A Religion of “Yes”  
The new Classical Reform Judaism for the twenty-first century must be a religion of “YES,” it must be a religion of possibilities, of outreach — a religion that promotes brotherhood and sisterhood and interfaith cooperation. The new “Classical” must be a Reform Judaism that is an “informed Judaism.” Study and intellectual activity should be considered a prime commandment of the new “Classical,” with attention being paid to the traditional material of the Tanach (Hebrew Scriptures), rabbinic texts, the founding documents of Reform Judaism, as well as the writings of contemporary religious thinkers. “I know the answer!” should be the triumphal answer of the twenty-first century “Classical” Reform Jew. Banish forever the excuse “I don’t have to know that!”  
 
The new Classical Reform Judaism for the twenty-first century must be committed to serving the needs of the thousands of traditional “Classical Reform” Jews who make up a significant and extraordinarily loyal minority in hundreds of American Reform congregations.

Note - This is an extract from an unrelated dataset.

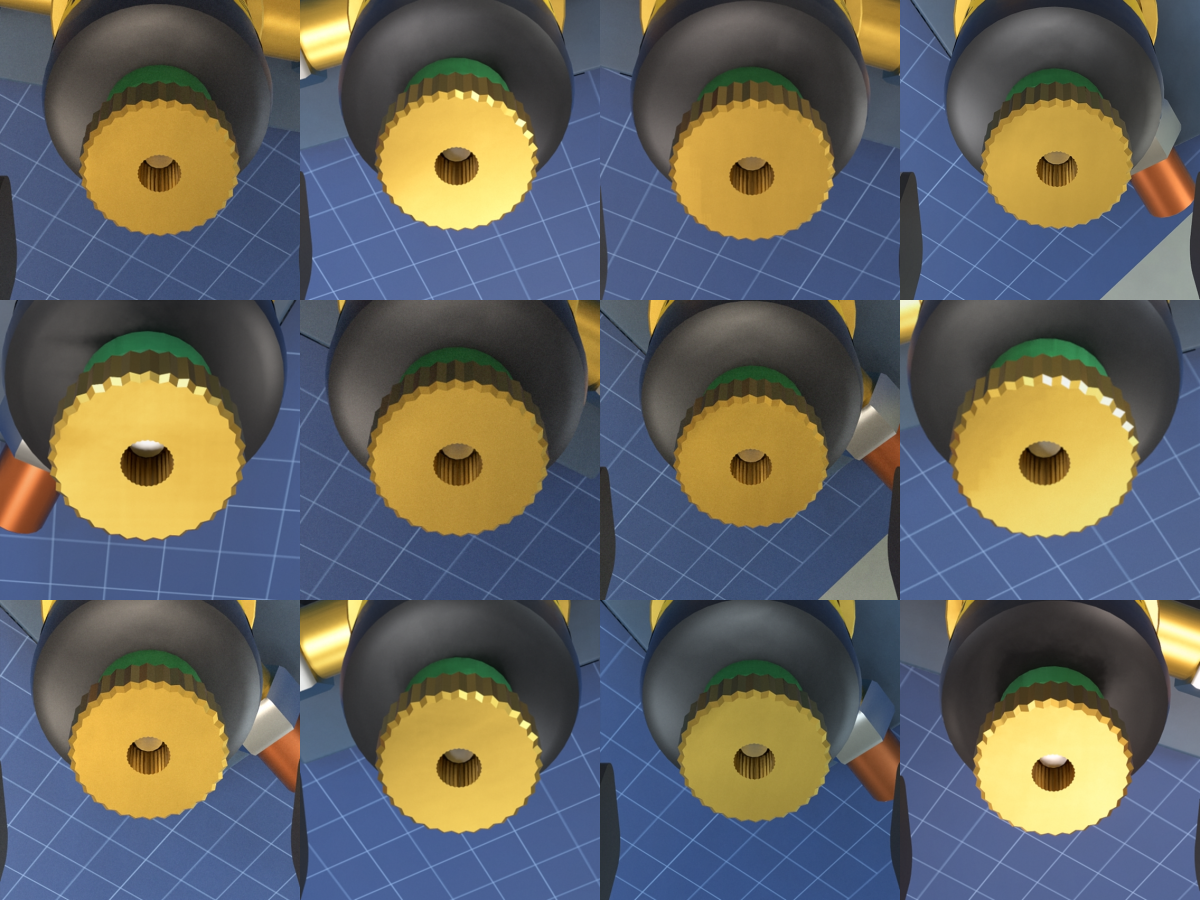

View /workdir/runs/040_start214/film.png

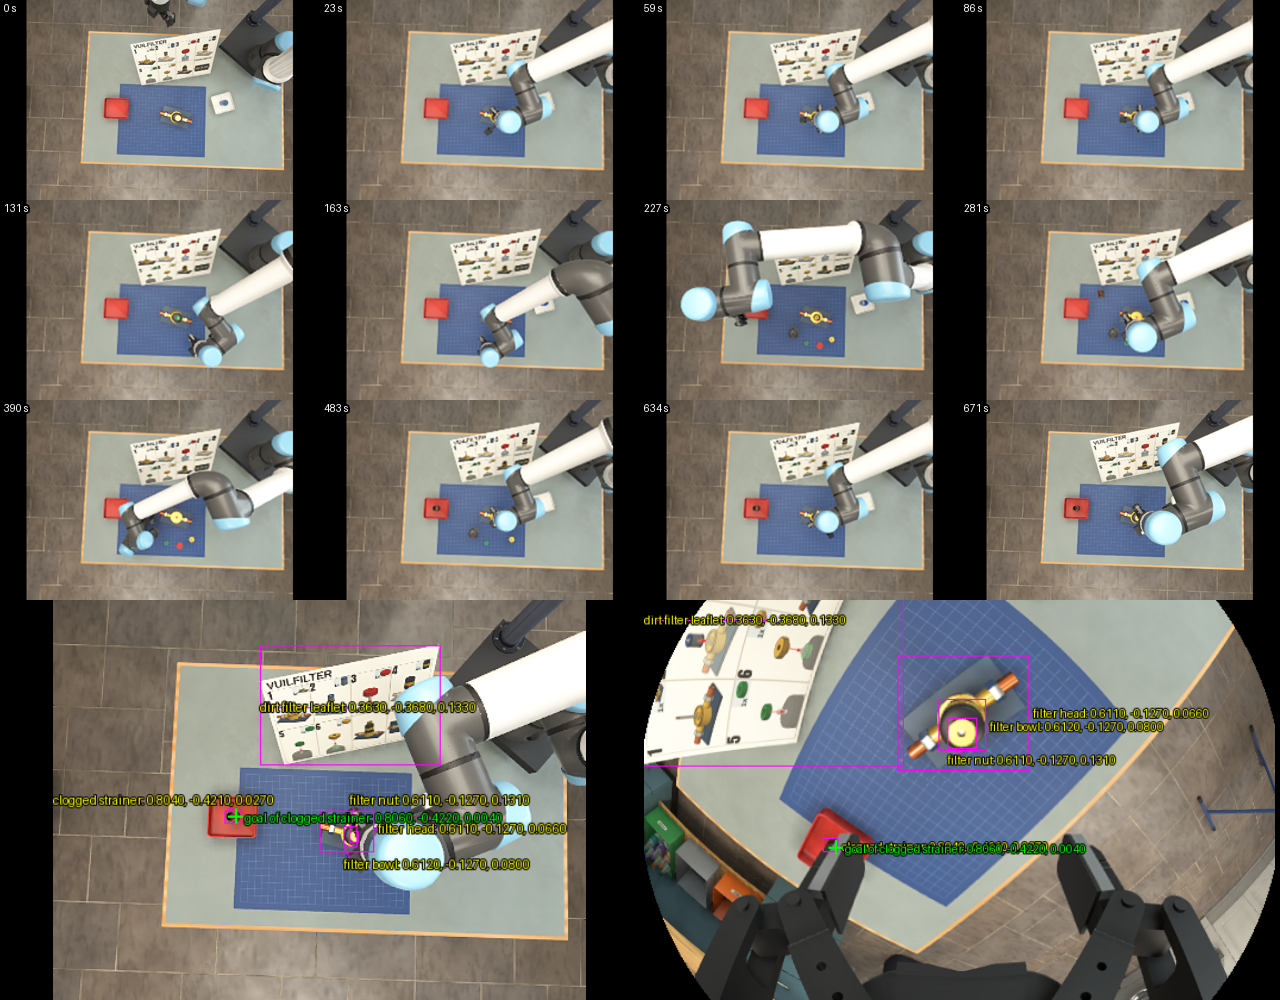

Often unappreciated, underserved, and even disrespected, Reform congregations must be encouraged to be sensitive to “Classical Reform” Jews and begin to serve their religious and spiritual needs. Alternative “Classical” worship services, with officiation that is respectful, devoid of metaphorical “nose holding,” must become available, as an option, in all but the smallest Reform congregations.  
 
Spiritually Proactive  
The new Classical Reform Judaism for the twenty-first century must be spiritually aggressive and proactive. It must encourage those whom the late Rabbi Alexander Schindler called the “unsynagogued and the unchurched” to identify with a welcoming, positive, rational Classical Reform Judaism for the this century. The new “Classical” should be an inclusive community that celebrates liberal religious orientation in the Jewish tradition of commitment to the ideal of “one God, one humanity.”  
 
The new Classical Reform Judaism for the twenty-first century must reiterate resolutely the founding concept of Reform Judaism as stated in the Pittsburgh Platform of 1885:  
 
“We recognize in every religion an attempt to grasp the Infinite, and in every mode, source or book of revelation held sacred in any religious system the consciousness of the indwelling of God in man. We hold that Judaism presents the highest conception of the God idea as taught in our Holy Scriptures and developed and spiritualized by the Jewish teachers, in accordance with the moral and philosophical progress of their respective ages. We maintain that Judaism preserved and defended midst continual struggles and trials and under enforced isolation, this God idea as the central religious truth for the human race.”